Stevens is the butler at Darlington Hall, a colonial seat of power embroiled in the geopolitical intrigue of the 1930s. Struggling to serve his new master, a decidely non-u American, and conducting an unconsummated and unacknowledged relationship with the housekeeper Miss Kenton, Stevens begins to realise his lifelong service of aristocratic cultural institutions may have come at a cost to his humanity. The play is both a comedy of manners and a tragedy of the same.

But it’s poor old Darlington Hall that perhaps suffers the most. The set does what it can with a chunk of cornice and a chaise longues, but with the props crammed together comes of a little like an abstracted jumble sale. The loftier themes of the play suffer as a result. If the gradual decline of patrician culture is difficult to elaborate within a space that resembles a bedsit, then the scenes of global drawing room politics, its grand players strutting a patch of land which would have veal calves feeling slightly diminished, just feels risible. In place of a Habsburgian sense of scale - grandeur and dust - we get a kind of enthusiastic provincial rotting. There is a ramshackle and amateurish feel, which does for the play’s theme of British gentleman amateurism by being too literal.

The cramped feeling is enhanced by Loveless's guileless script, and his queuing up of musical numbers up like a DJ impatient to go home - the pace is jittery, and at times, shot to pieces. Here again scale comes to bear, as moments of dimension, such as the British betrayal of the continental Jews, or the relationship Stevens has with his father, are condensed and coarsened. Loveless’s brother Chris here directs, and compared to their last outing with Fallen Angel, a well-judged adaptation of Dracula at the White Bear, this feels like a mistake from the outset. The play’s highlight is probably the moving song Close Your Eyes, where the use of space and songwriting finally come together in an elegantly structured lament to joblessness, but it is all too brief.
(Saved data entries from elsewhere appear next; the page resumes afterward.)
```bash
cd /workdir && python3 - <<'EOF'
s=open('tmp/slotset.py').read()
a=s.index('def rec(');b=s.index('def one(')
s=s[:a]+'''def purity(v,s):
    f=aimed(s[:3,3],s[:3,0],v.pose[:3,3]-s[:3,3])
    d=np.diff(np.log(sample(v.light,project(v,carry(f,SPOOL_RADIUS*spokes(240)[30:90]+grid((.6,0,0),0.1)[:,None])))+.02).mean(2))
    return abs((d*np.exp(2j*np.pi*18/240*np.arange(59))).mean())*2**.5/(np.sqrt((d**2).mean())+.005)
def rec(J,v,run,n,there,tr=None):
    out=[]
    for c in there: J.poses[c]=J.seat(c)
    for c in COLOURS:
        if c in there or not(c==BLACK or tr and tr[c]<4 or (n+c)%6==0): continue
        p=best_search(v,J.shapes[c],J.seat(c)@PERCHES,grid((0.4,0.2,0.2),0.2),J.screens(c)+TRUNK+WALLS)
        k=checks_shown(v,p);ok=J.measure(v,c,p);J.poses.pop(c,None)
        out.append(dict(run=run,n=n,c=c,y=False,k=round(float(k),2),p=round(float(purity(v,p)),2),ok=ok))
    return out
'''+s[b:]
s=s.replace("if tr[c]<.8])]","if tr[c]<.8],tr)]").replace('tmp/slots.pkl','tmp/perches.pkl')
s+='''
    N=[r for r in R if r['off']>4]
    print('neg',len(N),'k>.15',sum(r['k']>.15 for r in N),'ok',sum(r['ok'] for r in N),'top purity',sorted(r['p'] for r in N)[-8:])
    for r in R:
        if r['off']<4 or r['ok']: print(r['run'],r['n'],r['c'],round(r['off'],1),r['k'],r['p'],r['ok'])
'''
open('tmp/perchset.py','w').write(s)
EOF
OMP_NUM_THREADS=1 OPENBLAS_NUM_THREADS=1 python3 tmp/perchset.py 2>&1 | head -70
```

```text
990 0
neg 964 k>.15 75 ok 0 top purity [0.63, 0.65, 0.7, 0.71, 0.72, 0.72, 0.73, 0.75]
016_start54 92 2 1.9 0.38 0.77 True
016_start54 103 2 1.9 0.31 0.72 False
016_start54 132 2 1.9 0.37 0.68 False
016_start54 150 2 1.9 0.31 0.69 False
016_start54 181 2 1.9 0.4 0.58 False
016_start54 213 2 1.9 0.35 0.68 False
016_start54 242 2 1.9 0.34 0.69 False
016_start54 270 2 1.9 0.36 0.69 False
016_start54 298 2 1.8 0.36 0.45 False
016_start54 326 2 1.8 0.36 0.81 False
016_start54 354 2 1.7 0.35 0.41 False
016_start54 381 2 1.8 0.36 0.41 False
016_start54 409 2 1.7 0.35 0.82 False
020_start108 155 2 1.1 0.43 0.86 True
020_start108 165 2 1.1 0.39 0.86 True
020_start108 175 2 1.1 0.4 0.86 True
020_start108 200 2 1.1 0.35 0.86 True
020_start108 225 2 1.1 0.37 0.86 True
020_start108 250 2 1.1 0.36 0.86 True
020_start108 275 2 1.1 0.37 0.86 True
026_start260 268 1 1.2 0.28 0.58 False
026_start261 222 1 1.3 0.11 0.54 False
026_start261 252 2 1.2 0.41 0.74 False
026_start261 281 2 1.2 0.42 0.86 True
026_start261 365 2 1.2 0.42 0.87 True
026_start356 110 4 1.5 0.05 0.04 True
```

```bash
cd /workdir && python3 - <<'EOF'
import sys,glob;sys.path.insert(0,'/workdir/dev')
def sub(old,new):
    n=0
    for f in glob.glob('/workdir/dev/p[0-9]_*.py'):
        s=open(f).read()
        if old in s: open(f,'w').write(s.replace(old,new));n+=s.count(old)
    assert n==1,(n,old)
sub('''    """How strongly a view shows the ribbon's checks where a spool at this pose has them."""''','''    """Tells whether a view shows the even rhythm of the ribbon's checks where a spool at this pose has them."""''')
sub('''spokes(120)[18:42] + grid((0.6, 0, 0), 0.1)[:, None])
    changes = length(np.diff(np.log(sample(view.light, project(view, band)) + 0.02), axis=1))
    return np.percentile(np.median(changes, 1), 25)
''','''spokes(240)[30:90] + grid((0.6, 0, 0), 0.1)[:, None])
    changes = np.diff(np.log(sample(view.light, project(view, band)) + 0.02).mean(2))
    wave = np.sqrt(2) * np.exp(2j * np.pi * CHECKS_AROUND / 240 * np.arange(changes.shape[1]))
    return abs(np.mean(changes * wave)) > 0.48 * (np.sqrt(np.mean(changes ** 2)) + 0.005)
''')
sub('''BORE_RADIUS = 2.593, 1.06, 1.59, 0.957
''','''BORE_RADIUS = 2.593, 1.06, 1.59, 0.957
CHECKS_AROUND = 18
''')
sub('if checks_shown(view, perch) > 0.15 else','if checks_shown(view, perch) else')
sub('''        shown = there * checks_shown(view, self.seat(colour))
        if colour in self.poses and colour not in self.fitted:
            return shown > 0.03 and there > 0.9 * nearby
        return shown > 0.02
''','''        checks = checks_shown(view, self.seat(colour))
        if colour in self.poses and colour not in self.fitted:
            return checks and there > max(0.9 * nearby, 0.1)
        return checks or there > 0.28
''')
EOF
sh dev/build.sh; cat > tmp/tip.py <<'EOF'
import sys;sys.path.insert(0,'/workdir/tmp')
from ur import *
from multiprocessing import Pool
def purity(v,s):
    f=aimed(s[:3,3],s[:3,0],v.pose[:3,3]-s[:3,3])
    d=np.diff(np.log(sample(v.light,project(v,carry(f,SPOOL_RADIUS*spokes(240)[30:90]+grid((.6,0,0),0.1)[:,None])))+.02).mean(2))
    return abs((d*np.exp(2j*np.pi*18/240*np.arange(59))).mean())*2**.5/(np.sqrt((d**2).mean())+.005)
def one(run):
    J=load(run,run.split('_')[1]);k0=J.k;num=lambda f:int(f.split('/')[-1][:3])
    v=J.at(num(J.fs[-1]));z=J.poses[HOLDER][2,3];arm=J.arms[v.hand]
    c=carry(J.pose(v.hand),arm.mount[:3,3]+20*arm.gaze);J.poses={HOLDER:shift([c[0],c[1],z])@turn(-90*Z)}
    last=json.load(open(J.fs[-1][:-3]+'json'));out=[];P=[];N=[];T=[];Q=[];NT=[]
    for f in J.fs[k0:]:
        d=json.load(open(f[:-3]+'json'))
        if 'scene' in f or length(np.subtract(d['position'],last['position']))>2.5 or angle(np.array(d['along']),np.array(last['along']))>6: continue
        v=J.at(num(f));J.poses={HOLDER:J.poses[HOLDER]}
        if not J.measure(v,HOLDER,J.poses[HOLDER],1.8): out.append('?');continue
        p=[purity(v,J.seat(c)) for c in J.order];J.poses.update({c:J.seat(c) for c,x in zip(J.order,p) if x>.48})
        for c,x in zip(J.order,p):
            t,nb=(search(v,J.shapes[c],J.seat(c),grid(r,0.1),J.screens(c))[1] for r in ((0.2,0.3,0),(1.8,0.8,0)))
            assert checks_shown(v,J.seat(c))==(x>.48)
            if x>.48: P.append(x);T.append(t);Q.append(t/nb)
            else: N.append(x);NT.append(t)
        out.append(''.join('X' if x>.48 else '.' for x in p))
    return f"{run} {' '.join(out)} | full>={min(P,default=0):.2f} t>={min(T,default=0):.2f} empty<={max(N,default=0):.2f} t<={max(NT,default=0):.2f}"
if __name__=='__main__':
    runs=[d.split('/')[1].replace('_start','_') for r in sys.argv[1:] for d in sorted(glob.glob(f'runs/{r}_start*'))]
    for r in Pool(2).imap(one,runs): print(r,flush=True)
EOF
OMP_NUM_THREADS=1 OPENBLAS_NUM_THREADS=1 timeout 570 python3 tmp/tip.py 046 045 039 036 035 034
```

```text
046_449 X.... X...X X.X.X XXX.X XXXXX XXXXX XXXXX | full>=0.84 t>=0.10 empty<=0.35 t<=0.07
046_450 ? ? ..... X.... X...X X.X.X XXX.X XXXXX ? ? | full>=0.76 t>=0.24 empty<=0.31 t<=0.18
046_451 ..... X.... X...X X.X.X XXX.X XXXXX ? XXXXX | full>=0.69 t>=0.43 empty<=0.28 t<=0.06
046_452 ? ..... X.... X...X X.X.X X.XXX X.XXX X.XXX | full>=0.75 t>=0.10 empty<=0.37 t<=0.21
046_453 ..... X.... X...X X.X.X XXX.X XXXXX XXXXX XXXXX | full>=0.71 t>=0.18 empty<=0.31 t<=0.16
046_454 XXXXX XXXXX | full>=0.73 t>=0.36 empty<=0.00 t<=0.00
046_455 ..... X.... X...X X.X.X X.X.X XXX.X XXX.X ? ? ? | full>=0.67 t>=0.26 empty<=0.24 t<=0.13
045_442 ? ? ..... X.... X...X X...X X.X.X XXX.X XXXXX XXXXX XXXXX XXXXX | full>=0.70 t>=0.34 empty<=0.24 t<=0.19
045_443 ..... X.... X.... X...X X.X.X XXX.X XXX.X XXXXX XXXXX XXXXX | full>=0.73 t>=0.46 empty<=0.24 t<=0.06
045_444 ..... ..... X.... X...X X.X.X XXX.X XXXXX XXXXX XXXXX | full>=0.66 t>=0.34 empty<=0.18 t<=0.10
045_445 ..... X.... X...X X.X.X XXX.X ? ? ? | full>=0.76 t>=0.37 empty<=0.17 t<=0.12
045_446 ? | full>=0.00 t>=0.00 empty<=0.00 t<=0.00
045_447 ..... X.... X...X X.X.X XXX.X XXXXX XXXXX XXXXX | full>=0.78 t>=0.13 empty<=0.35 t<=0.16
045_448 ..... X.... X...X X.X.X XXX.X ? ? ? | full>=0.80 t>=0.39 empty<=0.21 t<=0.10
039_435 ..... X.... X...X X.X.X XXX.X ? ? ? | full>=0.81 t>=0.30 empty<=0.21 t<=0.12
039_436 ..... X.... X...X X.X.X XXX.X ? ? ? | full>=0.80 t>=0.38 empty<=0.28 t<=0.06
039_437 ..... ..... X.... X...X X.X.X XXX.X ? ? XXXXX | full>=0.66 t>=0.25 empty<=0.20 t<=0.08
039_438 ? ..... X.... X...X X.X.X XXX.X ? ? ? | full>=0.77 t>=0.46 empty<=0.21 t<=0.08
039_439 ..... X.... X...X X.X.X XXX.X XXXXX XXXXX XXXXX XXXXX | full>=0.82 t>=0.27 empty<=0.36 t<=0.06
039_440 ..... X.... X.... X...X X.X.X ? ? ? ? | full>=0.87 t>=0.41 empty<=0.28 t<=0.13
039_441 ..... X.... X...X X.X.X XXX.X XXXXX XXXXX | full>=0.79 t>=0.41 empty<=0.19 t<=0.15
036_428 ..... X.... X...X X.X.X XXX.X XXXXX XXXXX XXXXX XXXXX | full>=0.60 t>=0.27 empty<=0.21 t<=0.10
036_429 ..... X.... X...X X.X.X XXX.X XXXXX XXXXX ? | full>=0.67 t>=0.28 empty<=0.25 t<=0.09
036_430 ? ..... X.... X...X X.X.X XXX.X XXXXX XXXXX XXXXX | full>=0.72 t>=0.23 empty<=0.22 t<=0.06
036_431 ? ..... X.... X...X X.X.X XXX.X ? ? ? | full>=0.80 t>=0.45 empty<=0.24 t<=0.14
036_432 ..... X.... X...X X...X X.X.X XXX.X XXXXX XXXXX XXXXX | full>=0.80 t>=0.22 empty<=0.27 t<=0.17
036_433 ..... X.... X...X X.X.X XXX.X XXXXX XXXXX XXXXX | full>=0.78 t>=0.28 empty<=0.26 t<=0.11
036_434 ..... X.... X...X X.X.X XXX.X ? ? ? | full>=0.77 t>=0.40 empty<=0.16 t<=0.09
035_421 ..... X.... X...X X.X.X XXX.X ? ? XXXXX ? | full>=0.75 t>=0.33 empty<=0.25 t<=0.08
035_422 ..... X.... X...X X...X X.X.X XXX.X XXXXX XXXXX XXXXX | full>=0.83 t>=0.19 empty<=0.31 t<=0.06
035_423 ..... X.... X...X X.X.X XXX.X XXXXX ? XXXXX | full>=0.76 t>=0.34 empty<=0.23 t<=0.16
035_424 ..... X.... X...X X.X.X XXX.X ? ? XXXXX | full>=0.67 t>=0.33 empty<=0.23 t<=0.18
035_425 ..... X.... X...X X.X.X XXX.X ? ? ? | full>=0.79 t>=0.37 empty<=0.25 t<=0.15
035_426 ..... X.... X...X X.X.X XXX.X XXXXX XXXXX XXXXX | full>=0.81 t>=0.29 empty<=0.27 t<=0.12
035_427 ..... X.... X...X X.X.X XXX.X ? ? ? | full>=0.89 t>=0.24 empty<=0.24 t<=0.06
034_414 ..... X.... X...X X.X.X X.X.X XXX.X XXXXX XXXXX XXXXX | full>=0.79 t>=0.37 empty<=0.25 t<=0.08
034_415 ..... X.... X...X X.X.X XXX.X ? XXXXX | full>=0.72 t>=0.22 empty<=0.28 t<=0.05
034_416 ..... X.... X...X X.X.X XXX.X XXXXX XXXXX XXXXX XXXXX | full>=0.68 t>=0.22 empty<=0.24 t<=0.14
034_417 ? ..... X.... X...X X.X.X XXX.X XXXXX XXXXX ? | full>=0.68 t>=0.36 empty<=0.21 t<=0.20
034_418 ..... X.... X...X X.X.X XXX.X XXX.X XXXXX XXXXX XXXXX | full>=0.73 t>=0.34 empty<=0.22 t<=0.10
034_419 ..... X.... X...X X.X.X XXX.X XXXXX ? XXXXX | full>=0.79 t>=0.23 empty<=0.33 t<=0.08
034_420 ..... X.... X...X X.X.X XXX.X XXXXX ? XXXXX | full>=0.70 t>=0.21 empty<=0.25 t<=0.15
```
It’s left to Stephen Rashbrook as Stevens to make sense of proceedings, with a deliberate and nuanced performance, which only sometimes errs too far on the side of passive as the rest of the cast muddle as best they can around him. Rashbrook has a face a bit like a powdered owl, all broad grey surfaces, which makes an excellent site for his portrayal of snobbery and deference, and while there are flashes of intelligence that hint at a simmer to Stevens obedient surface, there simply isn’t the dimension there to scale the high emotional register of the closing scenes.

Better will come from everyone here, but this production simply tries to do too much, and in its exuberance it lacks the invention to adapt. Scale your expectations accordingly.